Charleton Heston
Roddy McDowall
Kim Hunter
Maurice Evans
Linda Harrison
Robert Gunner
Lou Wagner

Franklin J. Schaffner


Time: 112 Minutes
Rating: PG
Genre: Science Fiction/Drama

AWARDS: Won Honorary Academy Award for Outstanding Makeup Achievement. Nominations for Best Costume Design and Best Original Score.

I could swear I saw this movie when I was growing up. I remember the talking apes. However, after recently watching it again on DVD, I have to say that I didn't recall as much of the story as I thought. Maybe I saw one of the sequels. In any case, I have to say that I was somewhat disappointed with the film. Granted, it was originally made as a political statement, but now it seems dated and a little strident. I guess it was somewhat original to turn the tables on humans and make them the animals, but other than that there isn't really much of a plot. This is a one-trick pony that fairly limps along. Heston tries to convince the apes he's not an animal, they refuse to believe him. That's basically all that happens.

Charlton Heston plays Colonel George Taylor, commander of a space mission that was supposed to be gone for only a few years, but crash lands on a remote planet over 2000 light years from the time they left Earth. Taylor and his two remaining crew members have no choice but to search for life on this desolate planet, wandering for days across the desert. They finally do find creatures similar to humans, but they don't get much time to investigate as they and this "tribe" are soon captured by armed gorillas on horseback. It quickly becomes apparent that this is not the Earth they left. Here the ape is the dominant species with man unable to speak or think at more than a basic survival level.

Taylor, whose voice was injured in the capture, is placed in a cage for observation. His attempts to communicate are considered an aberration, a trick. His doctor, Zira, is thrilled once he begins to speak. She has never seen a human with that ability before. She is convinced that there was a race of humans who were intelligent that lived on the planet thousands of years before in the Forbidden Zone, but has never been able to prove her theory. She doesn't quite believe Taylor's story of coming from outer space, but the fact that he can think and speak is good enough for her. Unfortunately, her superior Dr. Zaias is not as pleased as she'd hoped. What she's trying to prove is treason, going against the fundamentals of their religion and history. If she continues pursuing this course, she could end up in as much trouble as her subject.

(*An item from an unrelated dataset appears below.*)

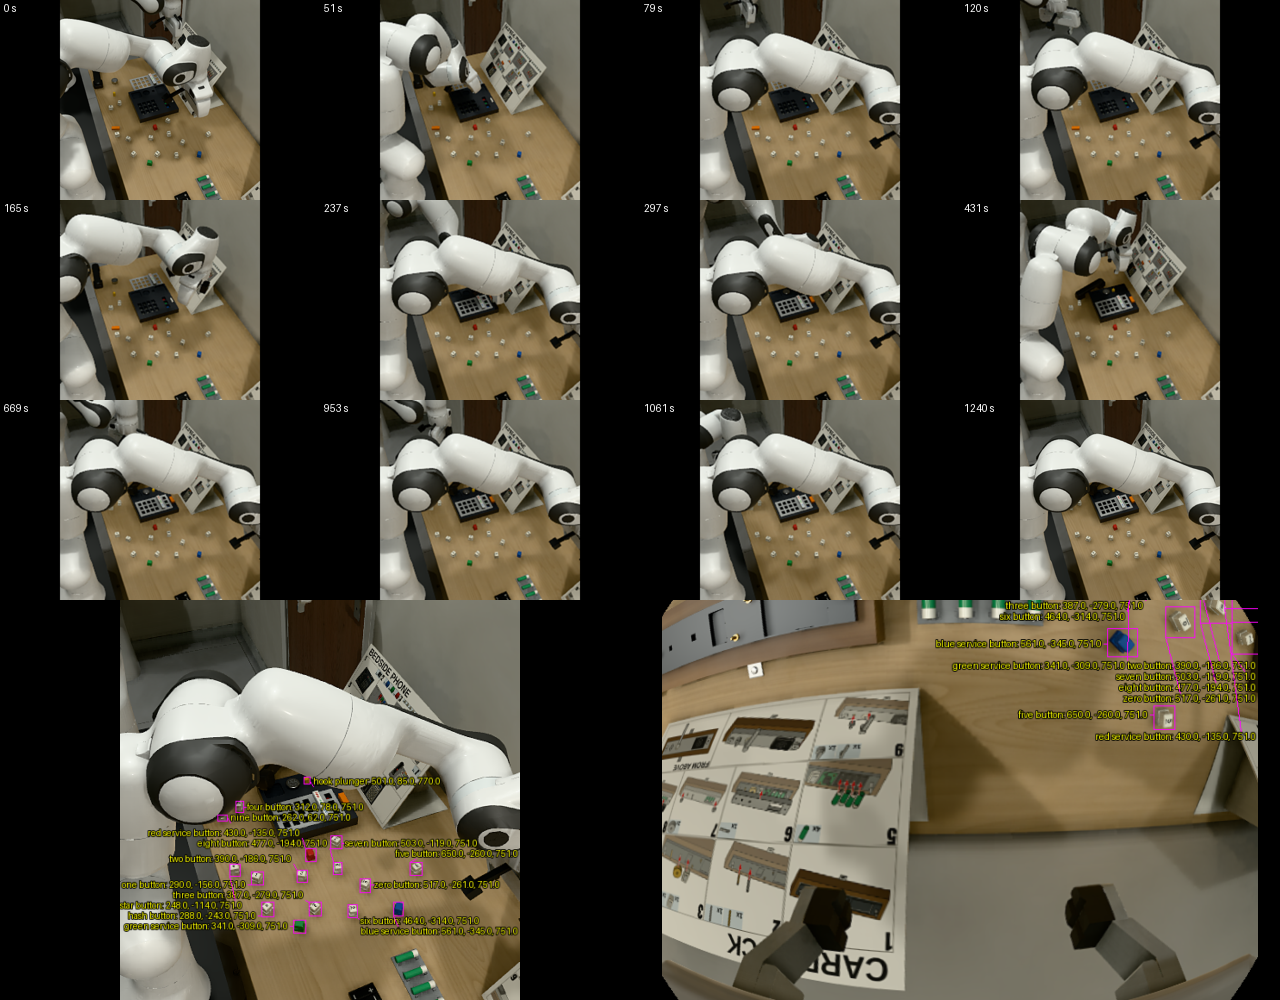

"Get your stinking paws off me, you damned dirty ape!"

Of course, Taylor is not about to become anybody's test subject, so he continually tries to escape. Eventually, with the help of Zira and her fiance Cornelious, Taylor and his female companion, Nova, manage to get past the guards. Their destination: The Forbidden Zone. Taylor wants to put as much distance between him and the planet's inhabitants and Zira and Cornelious want to see what's out there. What they discover makes no one happy. Taylor finds he can run, but he can't hide from the truth.

As science fiction goes, this isn't a bad film. The initial third of the film is a little slow. You can only watch people traipsing across the desert for so long. Once they get captured by the apes things pick up, but get a bit preachy. Taylor's escapes are really the only action scenes in the film and though they don't have much to work with – he's escaping on foot – the filmmakers make the sequences pretty exciting. The makeup, which won an Oscar, is pretty good for the time, but nothing by today's standards. I guess I just expected more, something deeper. We bought the complete series on DVD and now I'm scared to watch the others. If this one is so one-dimensional, they can only get worse. If you've never seen this film, it's one to check out as a cult classic. It's worth it to watch Heston chew up the scenery and fight with the apes.